Each bar represents a unique number of logins for tools and modules section of the platform. In a given school, for each day that has some login information, number of unique login ids are calculated. This is done for both tools and modules data independently and stacked bar chart is constructed using this data. Please note that there is a margin of error in determing exact day on which module was done, though 80 percent of the times it is exact.

CLIx Server Usage
How are days modules and tools are rolled out during the observation period? How many days the server was running but there was no activity?

In a given school, we are trying to estimate number of days only tools are done, only modules are done and modules-tools done together. Key idea we wanted to use is - If a student does a module and the related tool within 1 day(earlier or later), we want to consider that the student has done those tools and modules together. we know timestamp of module usage upto the nearest days and tools usage timestamp exactly, so there is always a margin of error. But this is the best estimate we could think of. Also we consider the tool or module is done if there is a log, irrespective of how much they engaged with them.

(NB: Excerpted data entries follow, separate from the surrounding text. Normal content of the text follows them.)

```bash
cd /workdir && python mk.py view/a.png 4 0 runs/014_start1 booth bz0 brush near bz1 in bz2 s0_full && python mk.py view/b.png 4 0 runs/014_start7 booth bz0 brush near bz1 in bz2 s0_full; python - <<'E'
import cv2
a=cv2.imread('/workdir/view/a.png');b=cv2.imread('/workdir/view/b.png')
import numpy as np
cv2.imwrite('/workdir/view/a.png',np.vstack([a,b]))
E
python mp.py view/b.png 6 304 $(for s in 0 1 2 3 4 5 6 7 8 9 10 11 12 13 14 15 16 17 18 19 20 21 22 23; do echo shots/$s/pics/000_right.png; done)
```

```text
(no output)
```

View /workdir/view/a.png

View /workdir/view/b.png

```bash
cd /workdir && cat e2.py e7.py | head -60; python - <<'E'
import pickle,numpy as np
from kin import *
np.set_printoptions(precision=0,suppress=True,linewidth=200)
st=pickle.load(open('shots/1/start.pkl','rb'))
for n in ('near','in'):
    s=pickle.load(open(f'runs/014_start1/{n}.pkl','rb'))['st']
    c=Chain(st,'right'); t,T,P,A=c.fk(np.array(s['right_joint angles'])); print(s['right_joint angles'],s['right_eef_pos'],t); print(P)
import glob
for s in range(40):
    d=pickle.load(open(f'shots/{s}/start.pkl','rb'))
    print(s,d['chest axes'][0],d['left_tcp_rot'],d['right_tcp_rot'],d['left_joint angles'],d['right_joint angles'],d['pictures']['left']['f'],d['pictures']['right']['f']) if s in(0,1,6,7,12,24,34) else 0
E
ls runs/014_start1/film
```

Students Engagement with Modules
How many students participated in different modules on a given day of a school CLIx lab?

For a given school, we calculate the number of unique logins attempting different modules on a particular day. Please note that same student might have done more than one module in a given day and we count him/her for every different module he/she attempts.

Students Engagement with Tools
How many students participated in different tools on a given day of a school CLIx lab?

For a given school, we calculate the number of unique logins attempting different tools on a particular day. Please note that whenever there is anonymous user(=0), we will count it as one login. Also same student might have done more than one tool in a day and we count him/her for every different tool he/she attempts.